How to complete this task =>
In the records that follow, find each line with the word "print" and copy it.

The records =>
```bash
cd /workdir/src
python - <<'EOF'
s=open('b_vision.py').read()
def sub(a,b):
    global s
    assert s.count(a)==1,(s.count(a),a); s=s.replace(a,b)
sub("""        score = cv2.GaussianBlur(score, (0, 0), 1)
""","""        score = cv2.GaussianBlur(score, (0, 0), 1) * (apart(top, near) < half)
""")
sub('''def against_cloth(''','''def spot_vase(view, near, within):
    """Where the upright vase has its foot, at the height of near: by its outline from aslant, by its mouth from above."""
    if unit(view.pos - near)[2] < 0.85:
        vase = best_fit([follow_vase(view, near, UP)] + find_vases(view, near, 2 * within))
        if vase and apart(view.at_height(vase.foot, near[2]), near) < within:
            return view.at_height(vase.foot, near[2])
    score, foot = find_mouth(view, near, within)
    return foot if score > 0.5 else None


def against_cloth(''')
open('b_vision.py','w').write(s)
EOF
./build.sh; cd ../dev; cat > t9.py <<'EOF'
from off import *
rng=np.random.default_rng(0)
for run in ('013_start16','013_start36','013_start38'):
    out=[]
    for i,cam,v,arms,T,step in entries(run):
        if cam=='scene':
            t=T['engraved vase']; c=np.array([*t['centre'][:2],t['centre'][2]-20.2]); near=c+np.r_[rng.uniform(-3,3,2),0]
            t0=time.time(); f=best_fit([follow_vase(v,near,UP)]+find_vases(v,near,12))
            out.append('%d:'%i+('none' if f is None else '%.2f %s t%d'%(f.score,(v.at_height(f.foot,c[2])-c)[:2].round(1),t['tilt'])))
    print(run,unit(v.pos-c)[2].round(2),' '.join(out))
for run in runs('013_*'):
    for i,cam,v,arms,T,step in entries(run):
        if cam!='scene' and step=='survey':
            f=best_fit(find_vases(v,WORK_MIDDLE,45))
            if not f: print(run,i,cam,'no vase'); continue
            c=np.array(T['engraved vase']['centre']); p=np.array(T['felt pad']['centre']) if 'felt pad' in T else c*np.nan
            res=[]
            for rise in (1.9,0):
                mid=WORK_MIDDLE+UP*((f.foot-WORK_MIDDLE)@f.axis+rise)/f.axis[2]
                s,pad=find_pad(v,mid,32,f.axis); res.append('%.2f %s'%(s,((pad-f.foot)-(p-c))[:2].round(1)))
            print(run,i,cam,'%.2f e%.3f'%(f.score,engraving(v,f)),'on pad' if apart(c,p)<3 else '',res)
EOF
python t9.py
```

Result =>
    print(run,unit(v.pos-c)[2].round(2),' '.join(out))
            if not f: print(run,i,cam,'no vase'); continue
            print(run,i,cam,'%.2f e%.3f'%(f.score,engraving(v,f)),'on pad' if apart(c,p)<3 else '',res)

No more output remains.